Energia nucleare: Bill Gates ha pronti altri miliardi per nuovi reattori

Bill Gates investirà miliardi di dollari sull’energia nucleare dove ha peraltro già investito. Il co-fondatore di Microsoft ha affermato che la scorsa settimana che la startup TerraPower LLC da lui creata, ha iniziato la costruzione del suo primo reattore nel Wyoming – in un villaggio di 3.000 abitanti sito sugli altipiani nel Deserto Rosso meridionale – in concomitanza alla chiusura di una centrale a carbone. “Ho messo più di un miliardo e ne metterò altri per soddisfare il fabbisogno di elettricità degli Stati Uniti” ha affermato Gates in un’intervista alla carta stampata. “Il carbone è superato dal gas naturale. Quello che dobbiamo fare è competere efficacemente con il gas naturale”, ha aggiunto.

Il reattore genererà energia per 345 megawatt, ma al picco potrebbe arrivare fino a 500. Potrebbe dare copertura energetica a circa 400 mila case. Secondo i piani dell’azienda, i primi reattori forniranno elettricità, ma in seguito potranno fornire il calore necessario alla produzione e/o raffinazione di alcuni elementi come l’idrogeno, l’ammoniaca, i prodotti petrolchimici e i fertilizzanti.

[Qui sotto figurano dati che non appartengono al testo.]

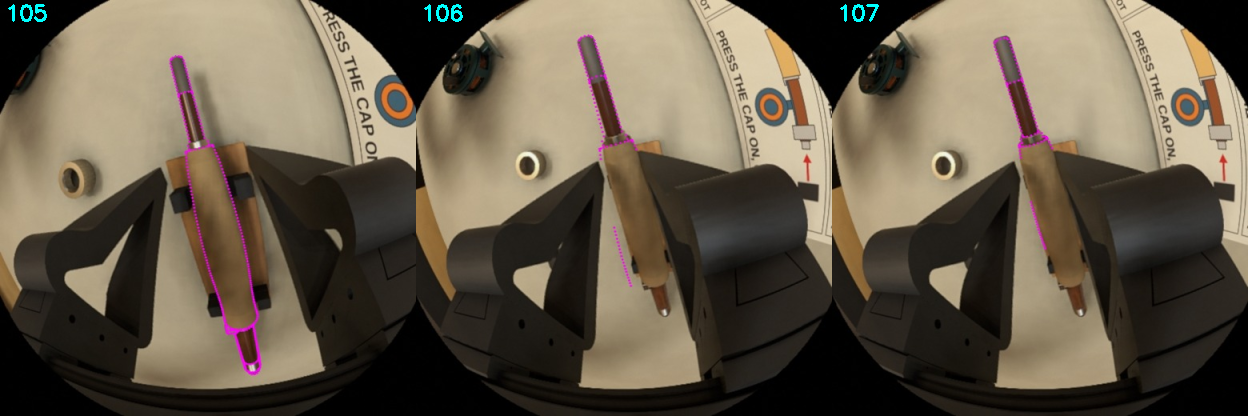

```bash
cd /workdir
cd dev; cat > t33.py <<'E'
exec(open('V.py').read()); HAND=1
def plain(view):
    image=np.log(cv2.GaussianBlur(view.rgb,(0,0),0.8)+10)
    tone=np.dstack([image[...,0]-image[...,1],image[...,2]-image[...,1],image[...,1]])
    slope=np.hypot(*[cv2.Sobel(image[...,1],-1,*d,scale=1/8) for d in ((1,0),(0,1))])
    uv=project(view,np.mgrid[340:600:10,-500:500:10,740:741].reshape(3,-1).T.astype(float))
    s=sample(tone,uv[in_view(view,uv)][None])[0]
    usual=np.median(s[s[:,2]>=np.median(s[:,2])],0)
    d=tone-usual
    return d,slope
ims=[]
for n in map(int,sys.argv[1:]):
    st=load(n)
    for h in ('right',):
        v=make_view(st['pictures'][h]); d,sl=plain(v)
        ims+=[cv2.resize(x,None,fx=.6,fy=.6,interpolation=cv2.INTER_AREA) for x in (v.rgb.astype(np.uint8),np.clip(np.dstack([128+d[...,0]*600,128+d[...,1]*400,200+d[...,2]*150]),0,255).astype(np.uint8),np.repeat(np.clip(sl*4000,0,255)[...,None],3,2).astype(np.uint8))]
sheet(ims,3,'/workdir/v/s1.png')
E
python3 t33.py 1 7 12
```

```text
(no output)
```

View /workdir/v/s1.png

L’azienda prevede di completare i lavori entro la fine del decennio. L’impianto avrebbe dovuto essere operativo dal 2028, ma per raggiungere tale obiettivo avrebbe dovuto fare affidamento sul carburante proveniente dalla Russia per rifornire i reattori, una cosa che Gates ha definito “inaccettabile”, considerato anche che TerraPower ha il sostegno del Dipartimento dell’Energia degli Stati Uniti.

L’impianto costerà complessivamente circa 4 miliardi di dollari e la metà sarà a carico del Dipartimento dell’Energia USA. La cifra include i costi di progettazione e delle licenze che dovrebbero poi essere ammortizzati. Il progetto necessiterà di essere completato con la revisione della Nuclear Regulatory Commission nell’arco di tre anni.

 

Quanto è importante il progetto di Bill Gates per gli USA

Il piano di Bill Gates negli Stati Uniti potrebbe dare una scossa alla nazione sul fronte dell’energia nucleare. Gli USA oggi hanno il più grande numero di centrali al mondo ma, dopo due grandi impianti entrati funzione negli ultimi due anni in Georgia, non sono stati costruiti altri reattori. Secondo uno studio realizzato dall’istituto di ricerca americano Information Technology & Innovation Foundation, lo sviluppo americano dell’energia nucleare ad alta tecnologia è indietro di 15 anni rispetto a quello cinese, in quanto Pechino ha sostenuto i suoi progetti con ampi finanziamenti. Al momento il Dragone sta costruendo ben 27 reattori nucleari con tempistiche medie di sette anni, si legge nel rapporto.

“Il rapido dispiegamento da parte della Cina di centrali nucleari sempre più moderne nel tempo produce significative economie di scala ed effetti di apprendimento attraverso la pratica, e questo suggerisce che le imprese cinesi otterranno un vantaggio nell’innovazione incrementale in questo settore in futuro” ha scritto l’autore del rapporto Stephen Ezell. Tuttavia, “anche se l’America è indietro, può certamente recuperare il ritardo tecnologico” ha aggiunto.

 

Energia nucleare: il cambio di marcia per contrastare il cambiamento climatico

L’energia nucleare oggi occupa un ruolo fondamentale, insieme con le rinnovabili, nel passaggio a forme di energia non fossili. Dopo il disastro di Fukushima del 2011, molti Paesi hanno bandito il nucleare, considerandolo estremamente pericoloso per le scorie radioattive che produce. Oggi però l’energia atomica è tornata alla ribalta come componente fondamentale nella lotta al cambiamento climatico.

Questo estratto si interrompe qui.